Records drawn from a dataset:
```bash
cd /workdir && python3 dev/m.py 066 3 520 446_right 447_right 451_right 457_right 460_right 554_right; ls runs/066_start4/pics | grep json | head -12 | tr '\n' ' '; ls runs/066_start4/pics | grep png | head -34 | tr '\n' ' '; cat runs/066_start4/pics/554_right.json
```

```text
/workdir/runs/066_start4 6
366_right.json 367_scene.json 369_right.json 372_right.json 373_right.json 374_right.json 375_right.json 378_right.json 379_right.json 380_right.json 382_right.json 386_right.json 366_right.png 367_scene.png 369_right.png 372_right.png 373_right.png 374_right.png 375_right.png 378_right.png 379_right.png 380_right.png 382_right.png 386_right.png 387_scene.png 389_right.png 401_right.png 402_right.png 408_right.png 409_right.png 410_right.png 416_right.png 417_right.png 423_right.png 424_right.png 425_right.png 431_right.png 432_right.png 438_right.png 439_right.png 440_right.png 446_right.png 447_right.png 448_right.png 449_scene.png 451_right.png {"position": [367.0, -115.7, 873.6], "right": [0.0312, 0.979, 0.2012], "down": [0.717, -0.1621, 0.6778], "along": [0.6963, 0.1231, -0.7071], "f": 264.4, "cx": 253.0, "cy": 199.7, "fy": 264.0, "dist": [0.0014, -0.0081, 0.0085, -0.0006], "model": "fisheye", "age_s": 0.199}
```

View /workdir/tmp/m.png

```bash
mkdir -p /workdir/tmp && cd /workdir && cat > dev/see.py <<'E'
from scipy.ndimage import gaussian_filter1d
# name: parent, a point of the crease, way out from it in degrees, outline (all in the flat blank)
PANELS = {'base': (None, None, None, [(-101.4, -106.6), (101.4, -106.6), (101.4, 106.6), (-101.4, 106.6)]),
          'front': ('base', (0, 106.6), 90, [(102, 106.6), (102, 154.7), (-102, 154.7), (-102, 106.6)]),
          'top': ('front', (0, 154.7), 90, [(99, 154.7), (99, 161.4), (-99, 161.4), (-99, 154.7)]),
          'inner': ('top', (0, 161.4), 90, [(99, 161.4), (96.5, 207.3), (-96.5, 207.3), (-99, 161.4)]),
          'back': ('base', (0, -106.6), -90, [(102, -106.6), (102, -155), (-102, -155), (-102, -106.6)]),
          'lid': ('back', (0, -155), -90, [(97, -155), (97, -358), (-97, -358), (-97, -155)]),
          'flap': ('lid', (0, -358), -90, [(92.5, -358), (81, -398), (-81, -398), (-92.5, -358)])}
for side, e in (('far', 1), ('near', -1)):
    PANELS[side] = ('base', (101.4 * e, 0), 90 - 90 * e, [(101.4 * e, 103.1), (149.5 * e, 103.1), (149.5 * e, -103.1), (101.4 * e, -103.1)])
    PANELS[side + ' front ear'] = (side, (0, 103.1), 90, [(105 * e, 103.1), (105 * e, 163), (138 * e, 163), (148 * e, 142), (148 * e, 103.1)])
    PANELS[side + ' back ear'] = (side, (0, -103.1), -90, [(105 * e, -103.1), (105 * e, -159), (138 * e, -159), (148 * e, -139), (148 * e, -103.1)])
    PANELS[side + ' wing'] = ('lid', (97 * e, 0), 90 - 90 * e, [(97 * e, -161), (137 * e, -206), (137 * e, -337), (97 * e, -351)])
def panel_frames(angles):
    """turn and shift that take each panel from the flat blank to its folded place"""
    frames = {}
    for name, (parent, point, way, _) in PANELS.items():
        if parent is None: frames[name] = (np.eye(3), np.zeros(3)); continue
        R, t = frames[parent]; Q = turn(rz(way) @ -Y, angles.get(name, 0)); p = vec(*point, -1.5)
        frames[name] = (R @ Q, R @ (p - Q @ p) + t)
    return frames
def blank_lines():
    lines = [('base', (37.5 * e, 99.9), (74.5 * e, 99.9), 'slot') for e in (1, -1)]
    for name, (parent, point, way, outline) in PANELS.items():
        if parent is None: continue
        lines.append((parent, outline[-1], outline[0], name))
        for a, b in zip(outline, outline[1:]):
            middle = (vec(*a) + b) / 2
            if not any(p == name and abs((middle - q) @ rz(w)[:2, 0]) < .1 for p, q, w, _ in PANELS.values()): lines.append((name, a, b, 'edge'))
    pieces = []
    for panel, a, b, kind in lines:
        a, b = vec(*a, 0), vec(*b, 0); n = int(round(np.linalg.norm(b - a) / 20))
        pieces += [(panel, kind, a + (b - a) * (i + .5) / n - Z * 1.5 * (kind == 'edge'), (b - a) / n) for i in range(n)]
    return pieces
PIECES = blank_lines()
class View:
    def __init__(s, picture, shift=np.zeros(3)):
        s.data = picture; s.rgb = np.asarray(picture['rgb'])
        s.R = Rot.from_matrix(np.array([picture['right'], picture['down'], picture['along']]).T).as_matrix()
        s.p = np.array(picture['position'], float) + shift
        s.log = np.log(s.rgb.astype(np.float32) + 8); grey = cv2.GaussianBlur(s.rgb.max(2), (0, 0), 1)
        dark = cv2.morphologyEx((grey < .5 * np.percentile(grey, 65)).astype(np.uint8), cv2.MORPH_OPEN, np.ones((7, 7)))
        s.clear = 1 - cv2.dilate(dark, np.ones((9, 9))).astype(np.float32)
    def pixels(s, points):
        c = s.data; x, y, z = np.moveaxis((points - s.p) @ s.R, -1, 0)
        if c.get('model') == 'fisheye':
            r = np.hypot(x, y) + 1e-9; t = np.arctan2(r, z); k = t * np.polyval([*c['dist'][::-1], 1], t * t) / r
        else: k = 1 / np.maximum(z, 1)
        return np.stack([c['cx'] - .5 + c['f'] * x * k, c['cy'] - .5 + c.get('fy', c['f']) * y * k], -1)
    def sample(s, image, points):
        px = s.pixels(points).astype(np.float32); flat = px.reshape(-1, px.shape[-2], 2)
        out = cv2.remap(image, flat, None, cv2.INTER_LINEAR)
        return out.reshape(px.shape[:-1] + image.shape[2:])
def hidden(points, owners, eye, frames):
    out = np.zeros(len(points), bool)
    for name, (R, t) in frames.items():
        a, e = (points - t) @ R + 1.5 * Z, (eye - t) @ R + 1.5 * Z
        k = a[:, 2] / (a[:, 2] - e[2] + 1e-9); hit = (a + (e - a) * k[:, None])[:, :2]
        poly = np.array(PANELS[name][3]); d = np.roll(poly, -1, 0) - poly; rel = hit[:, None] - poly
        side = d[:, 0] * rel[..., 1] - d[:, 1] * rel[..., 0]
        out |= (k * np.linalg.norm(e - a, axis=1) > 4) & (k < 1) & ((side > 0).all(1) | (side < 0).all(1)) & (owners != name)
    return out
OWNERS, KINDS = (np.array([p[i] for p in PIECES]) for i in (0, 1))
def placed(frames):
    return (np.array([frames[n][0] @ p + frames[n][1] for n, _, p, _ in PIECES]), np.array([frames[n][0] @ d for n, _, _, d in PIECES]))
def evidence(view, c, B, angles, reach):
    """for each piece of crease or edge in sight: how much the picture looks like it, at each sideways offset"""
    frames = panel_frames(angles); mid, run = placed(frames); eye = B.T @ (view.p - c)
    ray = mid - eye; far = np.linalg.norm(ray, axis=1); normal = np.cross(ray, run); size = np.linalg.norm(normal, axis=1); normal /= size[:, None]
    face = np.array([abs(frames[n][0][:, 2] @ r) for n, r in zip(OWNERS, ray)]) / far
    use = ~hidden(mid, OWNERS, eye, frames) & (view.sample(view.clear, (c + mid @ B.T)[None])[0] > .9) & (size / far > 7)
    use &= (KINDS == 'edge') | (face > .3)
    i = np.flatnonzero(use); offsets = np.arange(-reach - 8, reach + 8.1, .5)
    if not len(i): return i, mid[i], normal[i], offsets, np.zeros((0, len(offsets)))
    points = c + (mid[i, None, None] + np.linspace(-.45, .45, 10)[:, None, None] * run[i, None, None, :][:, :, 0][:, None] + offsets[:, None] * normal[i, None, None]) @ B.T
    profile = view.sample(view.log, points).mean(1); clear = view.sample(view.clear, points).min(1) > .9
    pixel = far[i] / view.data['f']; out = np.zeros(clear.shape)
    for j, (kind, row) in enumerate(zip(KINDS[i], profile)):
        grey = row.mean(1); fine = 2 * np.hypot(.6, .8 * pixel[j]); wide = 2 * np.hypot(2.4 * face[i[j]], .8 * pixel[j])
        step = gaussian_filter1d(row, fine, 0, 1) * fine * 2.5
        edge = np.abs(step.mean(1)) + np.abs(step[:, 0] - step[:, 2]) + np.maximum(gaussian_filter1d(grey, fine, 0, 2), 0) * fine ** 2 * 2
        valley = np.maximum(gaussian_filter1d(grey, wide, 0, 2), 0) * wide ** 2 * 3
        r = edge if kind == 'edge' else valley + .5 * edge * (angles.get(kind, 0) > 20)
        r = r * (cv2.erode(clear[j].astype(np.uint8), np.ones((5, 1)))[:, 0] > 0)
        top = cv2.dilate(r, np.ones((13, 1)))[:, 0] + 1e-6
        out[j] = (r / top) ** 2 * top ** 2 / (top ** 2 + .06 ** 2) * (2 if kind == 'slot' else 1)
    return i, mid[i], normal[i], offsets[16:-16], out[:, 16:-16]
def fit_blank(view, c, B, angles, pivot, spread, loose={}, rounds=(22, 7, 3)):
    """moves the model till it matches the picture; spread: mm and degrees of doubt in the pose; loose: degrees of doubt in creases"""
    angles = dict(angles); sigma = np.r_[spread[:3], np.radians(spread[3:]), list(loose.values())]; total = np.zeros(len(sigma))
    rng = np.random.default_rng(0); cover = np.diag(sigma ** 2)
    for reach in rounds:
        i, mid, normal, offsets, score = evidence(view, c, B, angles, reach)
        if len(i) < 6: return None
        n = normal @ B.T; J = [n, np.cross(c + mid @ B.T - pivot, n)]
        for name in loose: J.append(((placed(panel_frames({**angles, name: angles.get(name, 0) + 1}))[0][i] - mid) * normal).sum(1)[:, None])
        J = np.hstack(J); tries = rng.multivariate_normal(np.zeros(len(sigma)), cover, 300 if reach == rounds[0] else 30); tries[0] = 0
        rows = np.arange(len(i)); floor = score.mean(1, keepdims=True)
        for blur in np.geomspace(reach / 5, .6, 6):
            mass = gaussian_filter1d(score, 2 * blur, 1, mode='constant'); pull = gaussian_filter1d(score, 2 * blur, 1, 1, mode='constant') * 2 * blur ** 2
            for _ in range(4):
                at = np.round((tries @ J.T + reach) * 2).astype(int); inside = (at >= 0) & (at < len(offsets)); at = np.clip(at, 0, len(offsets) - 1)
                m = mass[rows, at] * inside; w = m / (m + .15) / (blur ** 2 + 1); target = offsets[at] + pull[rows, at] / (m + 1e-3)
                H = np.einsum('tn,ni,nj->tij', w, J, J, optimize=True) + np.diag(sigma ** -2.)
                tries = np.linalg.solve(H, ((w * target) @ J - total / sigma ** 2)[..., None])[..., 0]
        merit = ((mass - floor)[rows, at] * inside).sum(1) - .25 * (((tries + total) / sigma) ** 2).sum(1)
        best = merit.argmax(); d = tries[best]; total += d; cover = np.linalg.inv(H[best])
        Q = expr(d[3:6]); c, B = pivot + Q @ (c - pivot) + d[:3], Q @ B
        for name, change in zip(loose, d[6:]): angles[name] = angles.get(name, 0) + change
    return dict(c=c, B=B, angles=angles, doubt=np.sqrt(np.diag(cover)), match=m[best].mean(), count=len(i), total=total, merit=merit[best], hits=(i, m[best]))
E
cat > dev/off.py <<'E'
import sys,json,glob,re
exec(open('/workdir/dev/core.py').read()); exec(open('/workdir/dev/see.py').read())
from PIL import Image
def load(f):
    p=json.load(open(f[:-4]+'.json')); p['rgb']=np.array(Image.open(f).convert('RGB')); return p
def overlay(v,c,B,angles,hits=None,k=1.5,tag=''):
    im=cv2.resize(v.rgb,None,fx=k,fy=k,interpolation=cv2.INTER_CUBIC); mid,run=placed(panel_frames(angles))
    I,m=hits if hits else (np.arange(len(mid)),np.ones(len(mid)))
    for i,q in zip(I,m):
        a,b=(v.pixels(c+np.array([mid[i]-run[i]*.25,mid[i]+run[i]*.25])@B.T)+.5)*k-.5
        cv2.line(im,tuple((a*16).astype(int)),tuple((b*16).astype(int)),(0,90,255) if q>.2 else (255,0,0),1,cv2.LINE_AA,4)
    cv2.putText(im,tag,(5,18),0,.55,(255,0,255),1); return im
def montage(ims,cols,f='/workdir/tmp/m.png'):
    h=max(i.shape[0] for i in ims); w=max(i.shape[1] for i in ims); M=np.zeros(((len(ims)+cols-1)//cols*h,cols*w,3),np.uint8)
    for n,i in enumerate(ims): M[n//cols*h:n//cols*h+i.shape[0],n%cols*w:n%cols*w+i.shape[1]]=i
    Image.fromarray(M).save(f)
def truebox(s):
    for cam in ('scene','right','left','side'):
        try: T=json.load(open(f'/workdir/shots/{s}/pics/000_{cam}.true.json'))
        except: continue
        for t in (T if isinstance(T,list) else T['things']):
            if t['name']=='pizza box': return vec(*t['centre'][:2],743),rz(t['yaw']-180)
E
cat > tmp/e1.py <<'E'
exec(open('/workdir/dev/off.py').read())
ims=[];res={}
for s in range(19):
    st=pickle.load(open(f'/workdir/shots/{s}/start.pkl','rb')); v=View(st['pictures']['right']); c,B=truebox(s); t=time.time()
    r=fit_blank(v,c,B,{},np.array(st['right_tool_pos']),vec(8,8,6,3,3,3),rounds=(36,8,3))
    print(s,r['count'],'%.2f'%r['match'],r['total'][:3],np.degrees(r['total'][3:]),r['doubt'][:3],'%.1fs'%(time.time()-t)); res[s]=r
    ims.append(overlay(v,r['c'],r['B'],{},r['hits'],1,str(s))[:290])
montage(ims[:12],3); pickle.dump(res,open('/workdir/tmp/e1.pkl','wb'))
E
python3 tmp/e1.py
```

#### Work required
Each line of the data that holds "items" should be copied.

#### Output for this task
    for name, (parent, point, way, _) in PANELS.items():
    for name, (parent, point, way, outline) in PANELS.items():
    for name, (R, t) in frames.items():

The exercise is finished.